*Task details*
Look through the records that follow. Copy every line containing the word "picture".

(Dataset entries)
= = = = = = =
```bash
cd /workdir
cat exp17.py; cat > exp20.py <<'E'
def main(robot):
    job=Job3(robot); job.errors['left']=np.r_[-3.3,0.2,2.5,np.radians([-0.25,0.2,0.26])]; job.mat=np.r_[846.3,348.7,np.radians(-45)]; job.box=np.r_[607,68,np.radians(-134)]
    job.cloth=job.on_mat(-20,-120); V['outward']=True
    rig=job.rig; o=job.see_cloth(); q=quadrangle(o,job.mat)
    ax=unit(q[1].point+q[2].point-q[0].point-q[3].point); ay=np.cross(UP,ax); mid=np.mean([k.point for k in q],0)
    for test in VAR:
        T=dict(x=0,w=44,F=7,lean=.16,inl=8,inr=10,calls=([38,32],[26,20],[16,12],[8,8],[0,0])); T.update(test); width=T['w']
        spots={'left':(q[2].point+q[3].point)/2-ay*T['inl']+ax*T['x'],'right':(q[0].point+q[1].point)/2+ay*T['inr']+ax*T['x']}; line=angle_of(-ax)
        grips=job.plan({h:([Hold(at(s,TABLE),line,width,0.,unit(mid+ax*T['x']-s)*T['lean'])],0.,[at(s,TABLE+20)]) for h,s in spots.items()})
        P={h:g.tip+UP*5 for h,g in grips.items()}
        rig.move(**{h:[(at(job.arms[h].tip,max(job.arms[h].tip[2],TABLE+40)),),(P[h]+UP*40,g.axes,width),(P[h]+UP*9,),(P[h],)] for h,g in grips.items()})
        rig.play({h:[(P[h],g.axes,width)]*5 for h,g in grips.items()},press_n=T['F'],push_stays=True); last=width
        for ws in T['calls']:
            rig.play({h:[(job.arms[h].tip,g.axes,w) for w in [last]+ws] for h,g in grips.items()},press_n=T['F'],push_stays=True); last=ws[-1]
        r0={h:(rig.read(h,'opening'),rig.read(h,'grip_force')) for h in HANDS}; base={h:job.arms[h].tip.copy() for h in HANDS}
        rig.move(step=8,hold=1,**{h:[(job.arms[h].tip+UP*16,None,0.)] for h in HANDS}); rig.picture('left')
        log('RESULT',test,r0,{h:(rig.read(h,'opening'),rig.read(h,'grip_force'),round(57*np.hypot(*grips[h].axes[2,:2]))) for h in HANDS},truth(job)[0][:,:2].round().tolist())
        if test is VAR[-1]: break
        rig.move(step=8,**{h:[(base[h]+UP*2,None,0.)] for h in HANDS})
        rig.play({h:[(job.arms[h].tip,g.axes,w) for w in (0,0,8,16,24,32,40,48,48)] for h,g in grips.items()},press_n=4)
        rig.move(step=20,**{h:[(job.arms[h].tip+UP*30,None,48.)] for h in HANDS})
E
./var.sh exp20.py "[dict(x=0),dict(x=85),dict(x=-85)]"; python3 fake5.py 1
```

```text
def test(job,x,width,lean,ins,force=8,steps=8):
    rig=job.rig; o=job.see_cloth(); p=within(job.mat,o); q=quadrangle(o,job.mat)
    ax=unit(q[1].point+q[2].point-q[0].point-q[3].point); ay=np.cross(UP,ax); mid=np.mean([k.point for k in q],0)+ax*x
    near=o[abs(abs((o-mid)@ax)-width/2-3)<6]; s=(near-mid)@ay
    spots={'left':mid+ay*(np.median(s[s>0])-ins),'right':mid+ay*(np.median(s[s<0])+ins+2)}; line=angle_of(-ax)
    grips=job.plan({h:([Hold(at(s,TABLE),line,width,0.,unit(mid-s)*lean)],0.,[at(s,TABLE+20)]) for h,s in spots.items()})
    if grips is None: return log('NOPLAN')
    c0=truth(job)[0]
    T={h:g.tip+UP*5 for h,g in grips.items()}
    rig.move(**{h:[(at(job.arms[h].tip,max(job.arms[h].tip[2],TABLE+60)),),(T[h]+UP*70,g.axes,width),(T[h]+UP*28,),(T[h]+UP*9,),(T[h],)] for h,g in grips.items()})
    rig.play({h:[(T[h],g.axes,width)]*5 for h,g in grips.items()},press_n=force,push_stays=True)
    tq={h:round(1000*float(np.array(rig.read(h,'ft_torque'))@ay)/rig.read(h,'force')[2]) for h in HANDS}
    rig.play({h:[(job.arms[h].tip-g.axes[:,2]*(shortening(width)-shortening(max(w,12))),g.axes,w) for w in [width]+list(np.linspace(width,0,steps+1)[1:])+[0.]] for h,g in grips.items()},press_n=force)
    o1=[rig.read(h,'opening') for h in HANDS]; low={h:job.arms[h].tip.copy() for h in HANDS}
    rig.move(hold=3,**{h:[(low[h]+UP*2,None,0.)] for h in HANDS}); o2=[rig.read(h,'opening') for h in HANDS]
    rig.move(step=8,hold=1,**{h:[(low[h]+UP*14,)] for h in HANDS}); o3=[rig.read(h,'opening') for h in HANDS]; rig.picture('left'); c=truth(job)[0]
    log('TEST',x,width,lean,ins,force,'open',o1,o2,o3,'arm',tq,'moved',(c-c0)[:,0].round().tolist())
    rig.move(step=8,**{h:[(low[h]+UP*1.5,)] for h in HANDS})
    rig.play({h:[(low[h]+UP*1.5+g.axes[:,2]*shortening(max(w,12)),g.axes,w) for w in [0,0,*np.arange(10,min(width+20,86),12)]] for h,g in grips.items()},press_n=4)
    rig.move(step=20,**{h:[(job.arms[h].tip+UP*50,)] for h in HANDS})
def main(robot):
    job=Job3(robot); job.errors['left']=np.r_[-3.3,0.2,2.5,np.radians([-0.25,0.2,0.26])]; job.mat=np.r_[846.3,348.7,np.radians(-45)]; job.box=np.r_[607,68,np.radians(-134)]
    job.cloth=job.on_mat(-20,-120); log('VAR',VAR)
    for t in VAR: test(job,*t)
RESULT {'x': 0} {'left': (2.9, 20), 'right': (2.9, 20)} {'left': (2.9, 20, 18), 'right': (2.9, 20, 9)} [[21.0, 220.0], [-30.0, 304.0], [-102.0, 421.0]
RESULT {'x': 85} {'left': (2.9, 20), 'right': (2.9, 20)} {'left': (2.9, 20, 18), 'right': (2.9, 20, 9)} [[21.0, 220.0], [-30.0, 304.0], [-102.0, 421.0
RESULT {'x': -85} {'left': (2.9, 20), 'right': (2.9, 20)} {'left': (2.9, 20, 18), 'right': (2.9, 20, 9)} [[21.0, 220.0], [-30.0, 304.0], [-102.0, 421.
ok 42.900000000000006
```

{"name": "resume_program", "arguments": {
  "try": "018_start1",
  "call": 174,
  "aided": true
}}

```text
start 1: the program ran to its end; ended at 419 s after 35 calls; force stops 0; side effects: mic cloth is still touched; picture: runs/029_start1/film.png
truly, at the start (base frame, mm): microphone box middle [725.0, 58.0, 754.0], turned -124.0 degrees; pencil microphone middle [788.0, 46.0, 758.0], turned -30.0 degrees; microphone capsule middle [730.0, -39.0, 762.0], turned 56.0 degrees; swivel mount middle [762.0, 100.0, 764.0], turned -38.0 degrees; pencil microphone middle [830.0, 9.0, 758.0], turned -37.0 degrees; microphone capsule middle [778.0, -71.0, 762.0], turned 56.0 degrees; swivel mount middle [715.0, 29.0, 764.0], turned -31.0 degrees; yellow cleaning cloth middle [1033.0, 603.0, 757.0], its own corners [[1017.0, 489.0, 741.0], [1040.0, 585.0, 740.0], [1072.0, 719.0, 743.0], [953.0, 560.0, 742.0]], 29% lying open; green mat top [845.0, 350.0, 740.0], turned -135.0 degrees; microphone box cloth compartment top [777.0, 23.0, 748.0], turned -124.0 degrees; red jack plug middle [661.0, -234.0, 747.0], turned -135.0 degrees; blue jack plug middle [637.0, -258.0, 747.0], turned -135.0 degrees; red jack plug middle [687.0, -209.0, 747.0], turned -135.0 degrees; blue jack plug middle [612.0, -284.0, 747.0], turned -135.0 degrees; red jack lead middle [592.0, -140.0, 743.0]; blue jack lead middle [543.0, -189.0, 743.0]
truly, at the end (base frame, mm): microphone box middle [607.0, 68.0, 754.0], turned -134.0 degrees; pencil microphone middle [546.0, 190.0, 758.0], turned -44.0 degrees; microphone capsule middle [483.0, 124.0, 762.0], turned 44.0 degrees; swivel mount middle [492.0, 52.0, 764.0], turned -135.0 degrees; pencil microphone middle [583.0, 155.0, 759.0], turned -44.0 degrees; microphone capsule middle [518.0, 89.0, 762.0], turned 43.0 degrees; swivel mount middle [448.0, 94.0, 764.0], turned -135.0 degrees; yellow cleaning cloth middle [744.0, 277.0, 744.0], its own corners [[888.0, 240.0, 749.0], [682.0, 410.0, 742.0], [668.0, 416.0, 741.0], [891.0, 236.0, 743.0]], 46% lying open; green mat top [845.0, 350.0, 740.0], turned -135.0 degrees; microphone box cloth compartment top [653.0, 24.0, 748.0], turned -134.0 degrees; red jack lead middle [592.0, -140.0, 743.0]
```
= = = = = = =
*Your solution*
        rig.move(step=8,hold=1,**{h:[(job.arms[h].tip+UP*16,None,0.)] for h in HANDS}); rig.picture('left')
    rig.move(step=8,hold=1,**{h:[(low[h]+UP*14,)] for h in HANDS}); o3=[rig.read(h,'opening') for h in HANDS]; rig.picture('left'); c=truth(job)[0]
start 1: the program ran to its end; ended at 419 s after 35 calls; force stops 0; side effects: mic cloth is still touched; picture: runs/029_start1/film.png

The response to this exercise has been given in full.